El tijeretazo presupuestario es preocupante y este año se redujo con mucho más fuerza que en los años anteriores, algo que preocupa a los técnicos que llevan los números del Ministerio.
En 2008, el primer año de gestión de Maricio Macri, la cantidad de recursos para pavimentar significaba $ 304 millones, en $ 2009 se sintió el primer cimbronazo cuando se recortó hasta los $ 220 millones. Pero el golpe más fuerte llegó este año, con menos de un tercio de lo que se presupuestó para el primer año del PRO en la gestión, con apenas $ 91 millones.
En un esquema de emergencia, los arquitectos financieros del Gobierno debieron tejer un plan para conseguir más fondos para tapar baches, el maquillaje urbano que más beneficia la imagen del jefe de Gobierno y que más gratifica a los vecinos.
La idea es tapar unos 2.500 baches para fin de año, que significaría la mitad de los 5 mil pozos diseminados por las calles de la Comuna.
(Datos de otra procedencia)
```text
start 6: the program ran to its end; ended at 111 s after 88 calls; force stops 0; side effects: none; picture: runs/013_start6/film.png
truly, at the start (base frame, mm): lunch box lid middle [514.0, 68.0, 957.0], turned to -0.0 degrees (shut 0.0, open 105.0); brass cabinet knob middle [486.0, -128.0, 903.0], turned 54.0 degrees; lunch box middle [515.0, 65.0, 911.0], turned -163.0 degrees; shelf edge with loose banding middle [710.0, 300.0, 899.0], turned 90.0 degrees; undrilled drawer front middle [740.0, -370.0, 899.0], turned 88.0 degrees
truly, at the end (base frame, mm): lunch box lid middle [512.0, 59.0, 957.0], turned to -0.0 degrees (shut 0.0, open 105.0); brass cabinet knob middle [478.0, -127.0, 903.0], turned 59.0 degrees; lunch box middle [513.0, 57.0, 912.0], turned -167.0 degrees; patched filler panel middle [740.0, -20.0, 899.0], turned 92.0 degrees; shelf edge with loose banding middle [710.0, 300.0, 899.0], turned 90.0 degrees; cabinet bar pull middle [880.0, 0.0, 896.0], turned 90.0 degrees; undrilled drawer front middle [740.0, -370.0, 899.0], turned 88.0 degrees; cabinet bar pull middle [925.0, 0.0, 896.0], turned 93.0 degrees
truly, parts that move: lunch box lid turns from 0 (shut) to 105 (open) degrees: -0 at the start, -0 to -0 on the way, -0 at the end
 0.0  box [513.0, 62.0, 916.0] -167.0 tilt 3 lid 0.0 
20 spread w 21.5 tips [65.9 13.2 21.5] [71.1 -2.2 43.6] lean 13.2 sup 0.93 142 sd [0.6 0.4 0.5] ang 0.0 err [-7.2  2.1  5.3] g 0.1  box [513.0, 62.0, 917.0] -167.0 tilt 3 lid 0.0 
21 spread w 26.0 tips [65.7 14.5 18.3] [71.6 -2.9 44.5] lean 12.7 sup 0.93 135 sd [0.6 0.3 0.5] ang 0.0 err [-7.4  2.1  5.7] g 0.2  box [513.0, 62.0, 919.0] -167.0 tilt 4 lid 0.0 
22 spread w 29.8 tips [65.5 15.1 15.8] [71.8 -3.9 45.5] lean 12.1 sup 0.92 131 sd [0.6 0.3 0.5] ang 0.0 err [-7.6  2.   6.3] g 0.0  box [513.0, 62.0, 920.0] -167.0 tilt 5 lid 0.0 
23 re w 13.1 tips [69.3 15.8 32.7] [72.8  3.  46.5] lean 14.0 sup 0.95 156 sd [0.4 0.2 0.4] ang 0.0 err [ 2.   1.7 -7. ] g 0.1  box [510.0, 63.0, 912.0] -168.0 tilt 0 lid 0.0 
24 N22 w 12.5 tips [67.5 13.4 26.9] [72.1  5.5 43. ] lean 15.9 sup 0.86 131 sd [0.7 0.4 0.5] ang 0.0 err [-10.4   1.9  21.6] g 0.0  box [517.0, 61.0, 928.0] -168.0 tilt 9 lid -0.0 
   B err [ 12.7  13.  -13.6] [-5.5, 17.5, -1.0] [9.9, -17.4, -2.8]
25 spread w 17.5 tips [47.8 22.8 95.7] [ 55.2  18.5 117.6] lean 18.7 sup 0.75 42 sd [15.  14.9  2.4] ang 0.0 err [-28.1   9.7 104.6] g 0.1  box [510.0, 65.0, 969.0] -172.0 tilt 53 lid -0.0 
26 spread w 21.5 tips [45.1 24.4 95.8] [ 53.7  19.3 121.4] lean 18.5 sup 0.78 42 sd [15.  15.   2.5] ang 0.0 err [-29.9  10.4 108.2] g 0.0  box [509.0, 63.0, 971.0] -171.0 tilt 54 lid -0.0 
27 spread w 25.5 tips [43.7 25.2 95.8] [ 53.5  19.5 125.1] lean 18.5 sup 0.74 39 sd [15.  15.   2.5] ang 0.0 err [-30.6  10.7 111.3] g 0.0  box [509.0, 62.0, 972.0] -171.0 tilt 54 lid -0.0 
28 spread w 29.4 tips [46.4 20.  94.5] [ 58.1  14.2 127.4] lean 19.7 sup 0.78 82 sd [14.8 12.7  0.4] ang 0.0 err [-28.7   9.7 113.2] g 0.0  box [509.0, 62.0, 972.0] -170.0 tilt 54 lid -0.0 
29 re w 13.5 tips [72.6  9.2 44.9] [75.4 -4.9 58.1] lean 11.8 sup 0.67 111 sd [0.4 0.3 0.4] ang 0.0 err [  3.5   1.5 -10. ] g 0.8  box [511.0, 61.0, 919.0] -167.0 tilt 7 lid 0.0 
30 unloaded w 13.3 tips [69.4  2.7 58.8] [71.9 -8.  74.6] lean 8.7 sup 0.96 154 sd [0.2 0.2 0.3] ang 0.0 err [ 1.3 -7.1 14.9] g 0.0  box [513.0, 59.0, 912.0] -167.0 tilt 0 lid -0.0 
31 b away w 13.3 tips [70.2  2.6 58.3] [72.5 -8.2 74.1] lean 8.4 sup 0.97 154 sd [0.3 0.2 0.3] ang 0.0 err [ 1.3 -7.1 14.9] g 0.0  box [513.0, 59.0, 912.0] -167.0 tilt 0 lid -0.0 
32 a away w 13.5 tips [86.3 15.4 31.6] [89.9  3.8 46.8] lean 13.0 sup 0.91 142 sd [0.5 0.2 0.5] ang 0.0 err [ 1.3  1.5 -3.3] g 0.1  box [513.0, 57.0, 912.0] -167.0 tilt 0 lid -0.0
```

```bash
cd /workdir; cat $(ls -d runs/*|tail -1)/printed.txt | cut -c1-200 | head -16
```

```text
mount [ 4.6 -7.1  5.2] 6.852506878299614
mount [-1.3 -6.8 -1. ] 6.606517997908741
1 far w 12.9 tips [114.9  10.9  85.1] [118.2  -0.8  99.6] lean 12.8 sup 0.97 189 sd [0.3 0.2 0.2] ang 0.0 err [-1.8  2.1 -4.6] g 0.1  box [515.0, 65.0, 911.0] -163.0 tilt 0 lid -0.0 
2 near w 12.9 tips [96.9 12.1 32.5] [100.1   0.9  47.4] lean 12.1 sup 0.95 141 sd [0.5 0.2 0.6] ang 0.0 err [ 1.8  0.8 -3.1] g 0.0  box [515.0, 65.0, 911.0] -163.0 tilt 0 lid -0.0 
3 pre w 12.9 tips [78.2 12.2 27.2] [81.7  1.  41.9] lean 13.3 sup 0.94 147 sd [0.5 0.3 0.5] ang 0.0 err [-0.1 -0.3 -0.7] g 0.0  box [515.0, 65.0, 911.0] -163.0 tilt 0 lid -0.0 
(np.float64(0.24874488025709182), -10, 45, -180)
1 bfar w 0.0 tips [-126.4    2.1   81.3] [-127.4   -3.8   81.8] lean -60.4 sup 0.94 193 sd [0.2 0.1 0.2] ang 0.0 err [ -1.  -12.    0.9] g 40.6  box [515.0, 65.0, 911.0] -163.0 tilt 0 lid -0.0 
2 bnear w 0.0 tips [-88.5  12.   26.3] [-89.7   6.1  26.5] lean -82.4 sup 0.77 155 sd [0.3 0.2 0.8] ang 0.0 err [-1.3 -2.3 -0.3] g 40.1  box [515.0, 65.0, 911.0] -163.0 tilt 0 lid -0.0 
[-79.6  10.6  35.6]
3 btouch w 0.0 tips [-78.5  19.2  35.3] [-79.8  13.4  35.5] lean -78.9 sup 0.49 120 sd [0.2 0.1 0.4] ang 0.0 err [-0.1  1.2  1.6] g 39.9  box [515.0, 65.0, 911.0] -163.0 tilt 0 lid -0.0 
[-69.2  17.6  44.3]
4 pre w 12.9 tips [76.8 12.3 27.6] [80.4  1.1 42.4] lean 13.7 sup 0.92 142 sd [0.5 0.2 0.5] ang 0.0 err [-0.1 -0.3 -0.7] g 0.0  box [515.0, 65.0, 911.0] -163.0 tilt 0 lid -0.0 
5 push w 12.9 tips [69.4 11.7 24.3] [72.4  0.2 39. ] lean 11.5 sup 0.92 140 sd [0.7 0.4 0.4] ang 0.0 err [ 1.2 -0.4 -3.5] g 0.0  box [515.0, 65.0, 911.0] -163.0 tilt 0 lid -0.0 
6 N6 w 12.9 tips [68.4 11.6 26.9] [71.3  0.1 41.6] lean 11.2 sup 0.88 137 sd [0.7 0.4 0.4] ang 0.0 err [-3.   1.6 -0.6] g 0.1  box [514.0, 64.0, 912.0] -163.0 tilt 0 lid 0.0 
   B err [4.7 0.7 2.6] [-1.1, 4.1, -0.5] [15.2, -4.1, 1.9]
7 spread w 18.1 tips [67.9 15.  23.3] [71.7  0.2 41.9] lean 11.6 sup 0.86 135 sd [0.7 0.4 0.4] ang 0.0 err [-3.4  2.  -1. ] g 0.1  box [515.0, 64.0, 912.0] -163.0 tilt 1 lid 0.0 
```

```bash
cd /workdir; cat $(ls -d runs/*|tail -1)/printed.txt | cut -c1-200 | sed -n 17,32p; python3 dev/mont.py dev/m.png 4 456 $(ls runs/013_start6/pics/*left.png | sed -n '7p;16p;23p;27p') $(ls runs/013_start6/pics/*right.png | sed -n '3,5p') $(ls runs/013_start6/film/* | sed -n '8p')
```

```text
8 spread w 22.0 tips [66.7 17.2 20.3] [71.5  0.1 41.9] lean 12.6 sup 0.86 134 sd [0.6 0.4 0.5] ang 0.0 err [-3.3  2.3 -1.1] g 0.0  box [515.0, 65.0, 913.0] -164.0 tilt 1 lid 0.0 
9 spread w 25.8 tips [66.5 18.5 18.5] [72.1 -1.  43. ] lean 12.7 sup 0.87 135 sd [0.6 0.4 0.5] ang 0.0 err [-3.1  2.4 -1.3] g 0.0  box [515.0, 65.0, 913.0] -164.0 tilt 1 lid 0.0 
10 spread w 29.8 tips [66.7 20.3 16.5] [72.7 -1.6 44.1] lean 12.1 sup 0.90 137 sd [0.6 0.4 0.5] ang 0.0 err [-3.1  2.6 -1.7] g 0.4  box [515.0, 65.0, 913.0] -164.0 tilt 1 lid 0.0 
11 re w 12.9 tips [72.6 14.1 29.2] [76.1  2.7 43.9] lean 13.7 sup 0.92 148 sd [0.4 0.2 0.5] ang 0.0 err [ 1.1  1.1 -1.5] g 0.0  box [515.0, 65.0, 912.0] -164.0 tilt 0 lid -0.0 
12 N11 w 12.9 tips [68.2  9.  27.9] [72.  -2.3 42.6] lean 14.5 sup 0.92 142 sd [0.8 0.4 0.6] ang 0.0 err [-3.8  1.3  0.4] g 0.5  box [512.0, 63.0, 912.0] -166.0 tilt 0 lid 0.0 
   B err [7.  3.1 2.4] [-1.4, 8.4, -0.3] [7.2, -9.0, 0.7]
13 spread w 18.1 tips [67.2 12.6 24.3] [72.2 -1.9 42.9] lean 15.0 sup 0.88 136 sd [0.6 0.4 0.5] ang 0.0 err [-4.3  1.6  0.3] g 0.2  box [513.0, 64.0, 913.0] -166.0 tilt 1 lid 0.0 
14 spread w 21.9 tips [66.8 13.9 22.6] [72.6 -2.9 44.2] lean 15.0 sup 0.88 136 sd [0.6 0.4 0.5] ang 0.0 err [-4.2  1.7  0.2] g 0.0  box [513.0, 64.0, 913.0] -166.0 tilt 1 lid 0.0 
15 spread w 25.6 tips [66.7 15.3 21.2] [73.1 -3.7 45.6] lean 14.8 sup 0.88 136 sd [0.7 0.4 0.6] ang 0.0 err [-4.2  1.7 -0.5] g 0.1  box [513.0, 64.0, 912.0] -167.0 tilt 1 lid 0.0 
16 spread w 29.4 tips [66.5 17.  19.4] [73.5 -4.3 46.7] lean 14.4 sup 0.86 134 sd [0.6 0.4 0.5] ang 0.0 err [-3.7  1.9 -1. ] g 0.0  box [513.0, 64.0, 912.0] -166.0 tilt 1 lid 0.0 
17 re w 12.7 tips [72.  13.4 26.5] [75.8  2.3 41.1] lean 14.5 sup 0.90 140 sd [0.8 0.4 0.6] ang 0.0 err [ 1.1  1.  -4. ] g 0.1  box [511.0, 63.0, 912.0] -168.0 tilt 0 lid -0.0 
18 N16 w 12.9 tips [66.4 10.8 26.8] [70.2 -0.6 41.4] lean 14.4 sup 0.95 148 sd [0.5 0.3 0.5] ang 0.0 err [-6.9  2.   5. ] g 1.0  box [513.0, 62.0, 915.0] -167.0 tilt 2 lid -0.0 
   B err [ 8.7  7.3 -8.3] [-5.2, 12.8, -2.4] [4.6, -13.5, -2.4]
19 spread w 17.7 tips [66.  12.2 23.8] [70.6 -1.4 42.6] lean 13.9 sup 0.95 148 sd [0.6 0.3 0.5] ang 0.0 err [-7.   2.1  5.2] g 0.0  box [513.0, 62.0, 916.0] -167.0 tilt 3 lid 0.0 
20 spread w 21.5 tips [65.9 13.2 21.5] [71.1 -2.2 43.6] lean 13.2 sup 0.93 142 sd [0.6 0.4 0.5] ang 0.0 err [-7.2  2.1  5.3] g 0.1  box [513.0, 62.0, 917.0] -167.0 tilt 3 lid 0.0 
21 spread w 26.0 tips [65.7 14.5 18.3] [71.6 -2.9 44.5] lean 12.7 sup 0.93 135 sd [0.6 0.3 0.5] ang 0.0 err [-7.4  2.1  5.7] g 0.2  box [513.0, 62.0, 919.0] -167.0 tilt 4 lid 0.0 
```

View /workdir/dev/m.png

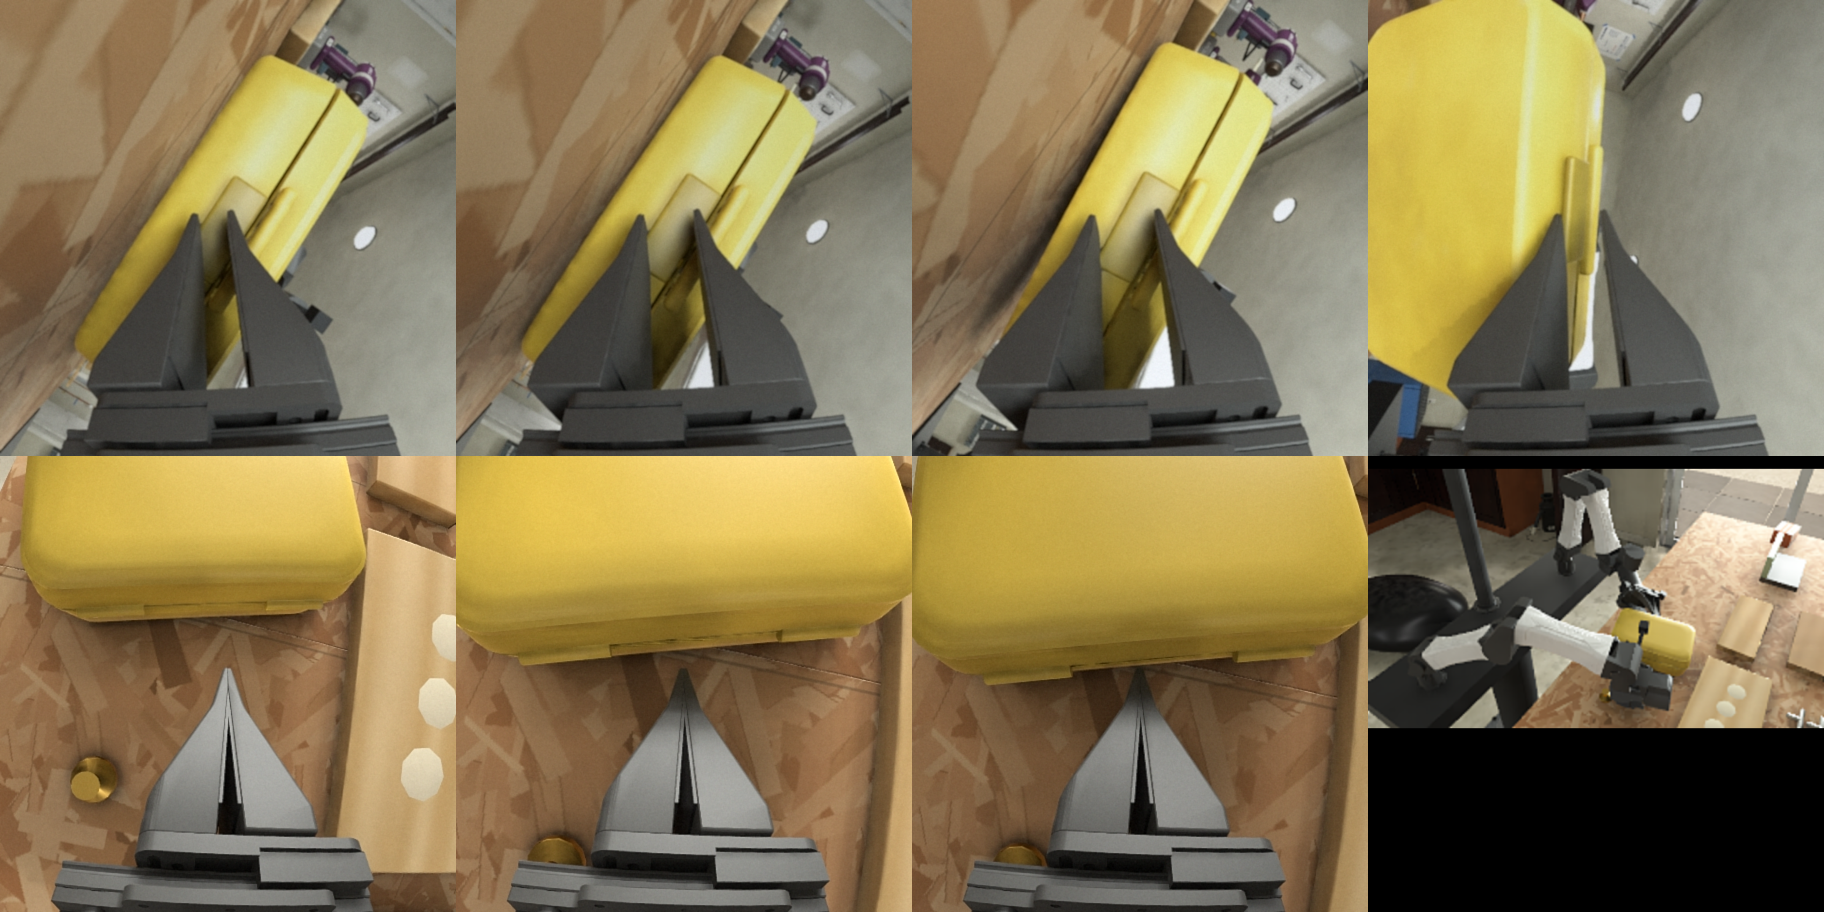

Para eso se necesitan entre $ 120 y $ 200 millones que deberían ser reasignados presupuestariamente y aprobados por la Legislatura. Por lo que el Gobierno deberá postergar o subejecutar alguna otra partida destinada a obra pública.
Consultados al respecto, voceros del Ministerio de Desarrollo Urbano juraron que no estaban al tanto de tema.
Hace unos días –en un interesante ardid de marketing político– el Gobierno porteño anunció que se arreglará el pavimento de siete avenidas “importantes” como Rivadavia, Libertador, Juan B. Justo y Figueroa Alcorta. Olvidaron mencionar cuál será el triste destino del resto de los baches de la Ciudad.